Kluge Martin, Leder Annekatrin, Hillebrandt Karl H, Struecker Benjamin, Geisel Dominik, Denecke Timm, Major Rebeka D, Reutzel-Selke Anja, Tang Peter, Lippert Steffen, Schmidt Christian, Pratschke Johann, Sauer Igor M, Raschzok Nathanael
1 Department of Surgery, Campus Charité Mitte and Campus Virchow-Klinikum, Experimental Surgery and Regenerative Medicine, Charité - Universitätsmedizin Berlin , Berlin, Germany .
2 Department of Diagnostic and Interventional Radiology, Charité - Universitätsmedizin Berlin , Campus Virchow-Klinikum, Berlin, Germany .
Tissue Eng Part C Methods. 2017 Jul;23(7):412-421. doi: 10.1089/ten.TEC.2017.0118. Epub 2017 Jun 23.
Labeling using iron oxide particles enables cell tracking through magnetic resonance imaging (MRI). However, the magnetic field can affect the particle-labeled cells. Here, we investigated the effects of a clinical MRI system on primary human hepatocytes labeled using micrometer-sized iron oxide particles (MPIOs).
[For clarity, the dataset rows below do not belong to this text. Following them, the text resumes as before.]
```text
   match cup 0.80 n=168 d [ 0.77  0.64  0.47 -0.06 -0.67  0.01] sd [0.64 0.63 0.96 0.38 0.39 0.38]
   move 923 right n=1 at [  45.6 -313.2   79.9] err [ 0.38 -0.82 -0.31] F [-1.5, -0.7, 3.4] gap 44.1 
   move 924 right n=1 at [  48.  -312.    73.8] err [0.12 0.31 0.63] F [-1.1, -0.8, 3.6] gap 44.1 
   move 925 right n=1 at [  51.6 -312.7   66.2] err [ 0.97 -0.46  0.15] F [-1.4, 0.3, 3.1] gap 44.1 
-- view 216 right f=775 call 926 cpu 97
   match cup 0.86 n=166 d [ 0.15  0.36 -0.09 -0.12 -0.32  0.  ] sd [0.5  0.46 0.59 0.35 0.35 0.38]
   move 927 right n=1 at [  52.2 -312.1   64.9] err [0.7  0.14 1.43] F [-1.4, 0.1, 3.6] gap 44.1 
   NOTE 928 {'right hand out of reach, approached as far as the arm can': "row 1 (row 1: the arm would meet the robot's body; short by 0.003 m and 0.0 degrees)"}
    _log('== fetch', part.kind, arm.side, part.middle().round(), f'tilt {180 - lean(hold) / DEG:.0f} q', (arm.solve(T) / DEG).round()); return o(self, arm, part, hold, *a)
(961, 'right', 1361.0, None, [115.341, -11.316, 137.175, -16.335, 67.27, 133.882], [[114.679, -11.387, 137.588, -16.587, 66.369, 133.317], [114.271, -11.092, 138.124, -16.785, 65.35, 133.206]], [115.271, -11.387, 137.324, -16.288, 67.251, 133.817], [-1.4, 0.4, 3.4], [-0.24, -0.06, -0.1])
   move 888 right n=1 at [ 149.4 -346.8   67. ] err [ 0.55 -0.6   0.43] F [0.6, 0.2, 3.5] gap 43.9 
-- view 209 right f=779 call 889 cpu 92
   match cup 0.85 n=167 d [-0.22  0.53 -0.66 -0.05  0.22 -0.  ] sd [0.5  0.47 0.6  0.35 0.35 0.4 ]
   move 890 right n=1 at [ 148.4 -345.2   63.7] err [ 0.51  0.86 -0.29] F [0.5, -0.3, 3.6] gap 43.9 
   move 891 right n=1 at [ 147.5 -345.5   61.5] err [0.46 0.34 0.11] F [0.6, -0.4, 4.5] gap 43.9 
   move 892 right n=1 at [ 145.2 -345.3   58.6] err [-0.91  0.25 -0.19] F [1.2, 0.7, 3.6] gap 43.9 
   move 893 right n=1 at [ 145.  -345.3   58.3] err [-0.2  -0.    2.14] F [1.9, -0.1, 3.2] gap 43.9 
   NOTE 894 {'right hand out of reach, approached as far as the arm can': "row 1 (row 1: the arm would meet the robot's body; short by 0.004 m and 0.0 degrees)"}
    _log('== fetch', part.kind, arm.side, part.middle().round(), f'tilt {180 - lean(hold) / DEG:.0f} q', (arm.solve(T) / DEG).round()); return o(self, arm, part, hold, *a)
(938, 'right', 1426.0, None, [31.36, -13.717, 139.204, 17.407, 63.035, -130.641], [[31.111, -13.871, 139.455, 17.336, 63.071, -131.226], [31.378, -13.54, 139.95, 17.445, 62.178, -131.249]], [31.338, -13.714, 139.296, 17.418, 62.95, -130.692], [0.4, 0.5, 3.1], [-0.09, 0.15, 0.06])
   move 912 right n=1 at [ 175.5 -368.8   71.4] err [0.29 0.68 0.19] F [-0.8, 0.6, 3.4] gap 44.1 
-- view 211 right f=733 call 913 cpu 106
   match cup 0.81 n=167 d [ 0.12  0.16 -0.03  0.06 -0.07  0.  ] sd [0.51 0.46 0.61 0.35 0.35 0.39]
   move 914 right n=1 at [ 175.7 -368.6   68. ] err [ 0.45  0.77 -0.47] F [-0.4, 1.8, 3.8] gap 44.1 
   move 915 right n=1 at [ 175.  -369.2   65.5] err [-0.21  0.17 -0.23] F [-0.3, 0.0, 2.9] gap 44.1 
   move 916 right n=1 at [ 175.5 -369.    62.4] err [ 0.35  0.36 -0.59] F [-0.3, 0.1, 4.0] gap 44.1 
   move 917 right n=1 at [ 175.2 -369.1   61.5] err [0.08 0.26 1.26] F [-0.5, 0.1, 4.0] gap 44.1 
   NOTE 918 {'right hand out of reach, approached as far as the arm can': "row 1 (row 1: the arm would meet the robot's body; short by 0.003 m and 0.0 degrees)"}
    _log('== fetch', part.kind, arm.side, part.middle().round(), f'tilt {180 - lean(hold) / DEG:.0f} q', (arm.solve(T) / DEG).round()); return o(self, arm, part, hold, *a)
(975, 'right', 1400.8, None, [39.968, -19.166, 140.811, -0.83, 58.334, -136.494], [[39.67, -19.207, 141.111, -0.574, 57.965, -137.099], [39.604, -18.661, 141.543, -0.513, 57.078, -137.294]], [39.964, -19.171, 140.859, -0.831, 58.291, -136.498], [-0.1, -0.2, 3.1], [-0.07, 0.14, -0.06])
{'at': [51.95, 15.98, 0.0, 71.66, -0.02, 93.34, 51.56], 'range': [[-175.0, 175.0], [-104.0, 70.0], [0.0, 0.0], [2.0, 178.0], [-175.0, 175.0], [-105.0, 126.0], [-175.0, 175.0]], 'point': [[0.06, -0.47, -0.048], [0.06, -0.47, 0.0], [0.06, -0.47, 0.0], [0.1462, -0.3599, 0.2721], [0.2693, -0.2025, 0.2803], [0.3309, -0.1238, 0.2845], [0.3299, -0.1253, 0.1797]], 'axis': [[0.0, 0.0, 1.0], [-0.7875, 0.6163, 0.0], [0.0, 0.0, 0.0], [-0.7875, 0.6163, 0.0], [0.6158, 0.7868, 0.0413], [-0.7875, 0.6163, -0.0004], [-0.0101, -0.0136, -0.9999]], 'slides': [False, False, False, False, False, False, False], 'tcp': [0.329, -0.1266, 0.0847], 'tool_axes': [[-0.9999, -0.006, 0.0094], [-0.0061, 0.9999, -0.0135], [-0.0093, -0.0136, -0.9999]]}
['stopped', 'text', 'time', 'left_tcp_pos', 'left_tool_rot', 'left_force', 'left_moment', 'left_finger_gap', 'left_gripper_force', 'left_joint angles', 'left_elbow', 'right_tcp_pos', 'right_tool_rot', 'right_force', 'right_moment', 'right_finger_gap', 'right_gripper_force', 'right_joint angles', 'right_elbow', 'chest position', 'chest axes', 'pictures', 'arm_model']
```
HuH7 tumor cells were incubated with increasing concentrations of biocompatible, silica-based, micrometer-sized iron oxide-containing particles (sMPIOs; 40-160 particles/cell). Primary human hepatocytes were incubated with 100 sMPIOs/cell. The particle-labeled cells and the native cells were imaged using a clinical 3.0 T MRI system, whereas the control groups of the labeled and unlabeled cells were kept at room temperature without exposure to a magnetic field. Viability, formation of reactive oxygen species (ROS), aspartate aminotransferase leakage, and urea and albumin synthesis were assessed for a culture period of 5 days.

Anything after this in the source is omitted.